Asuransi syariah dalam sistem kerjanya berjalan dengan akad mudharabah/ tijarah serta akad tabarru’/ hibah. Dalam pengenalanya terhadap masyarakat memang masih mengalami kendala, seperti kurang percayanya masyarakat mengenai haram/halalnya sistem asuransi tersebut, gaya pemikiran ndeso juga berpengaruh dalam perkembangan pengetahuan asuransi.

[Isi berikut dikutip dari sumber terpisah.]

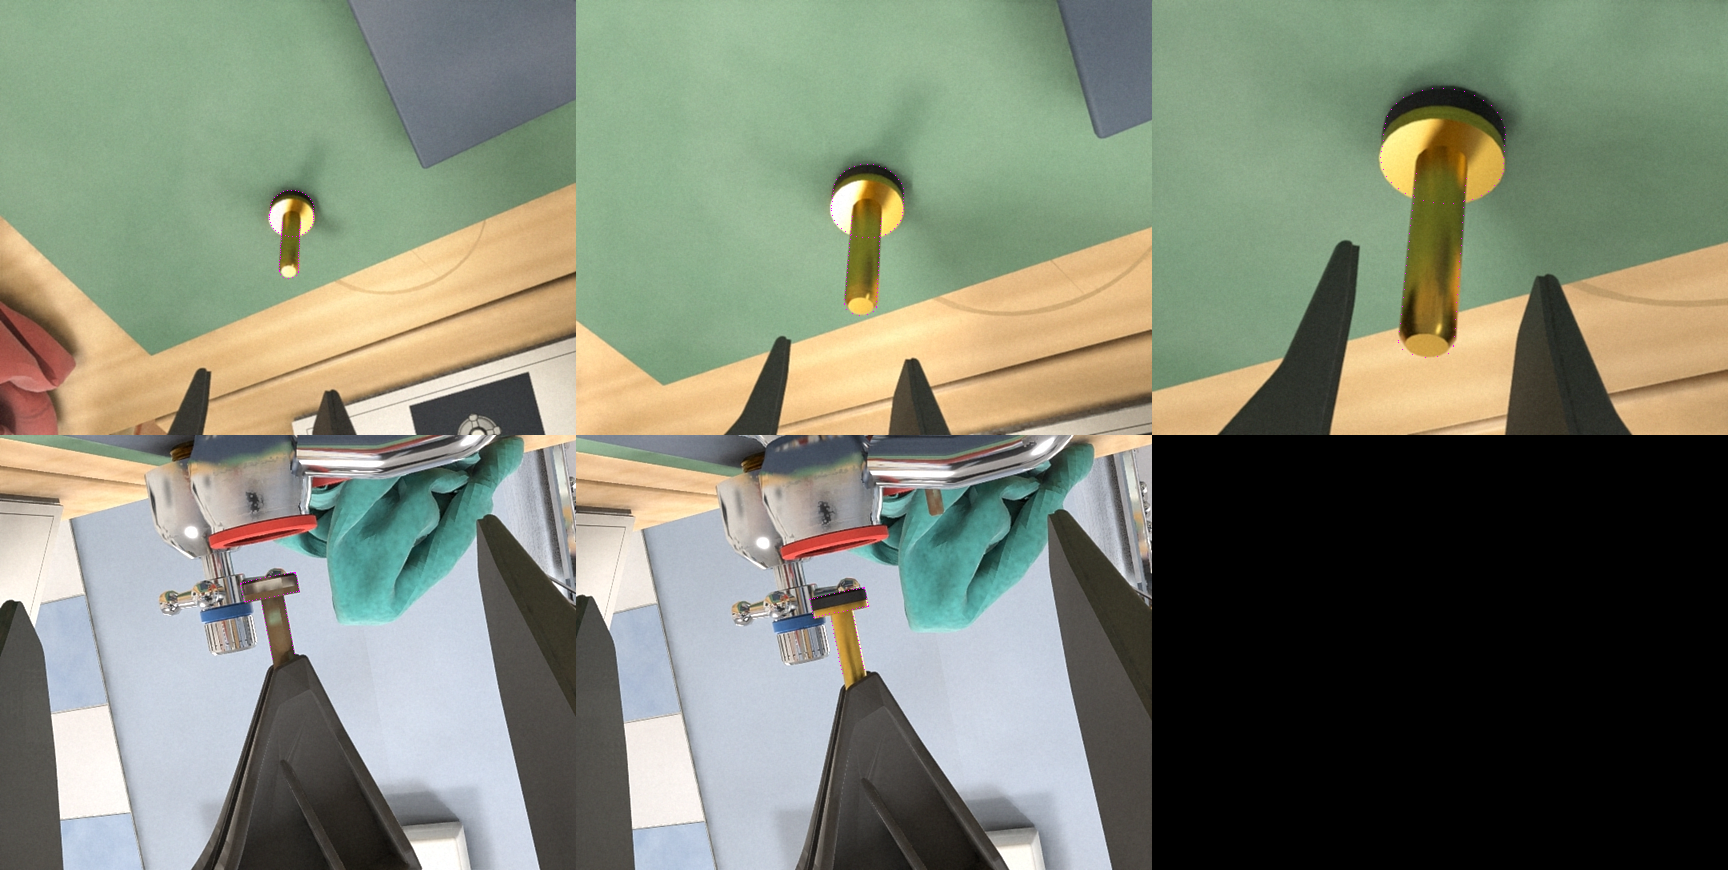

Selain faktor yang telah dipaparkan, penduduk desa sebelum mengetahui cara kerja sistem asuransi syariah, mereka lebih dahulu paham tentang banyaknya cerita bahwa perusahan asuransi tidak mengindahkan klaim nasabah, padahal hal seperti ini tidak bisa diputusi secara sepihak. Misalnya, perusahan asuransi tidak merespon klaim karena nasabah yang tidak memenuhi persyaratn dalam membeli polis sehingga pihak perusahan menonaktifkannya, atau juga tidak samanya tanda tangan seseorang yang mengajukan klaim dengan data pengajuan pada saat pendaftaran.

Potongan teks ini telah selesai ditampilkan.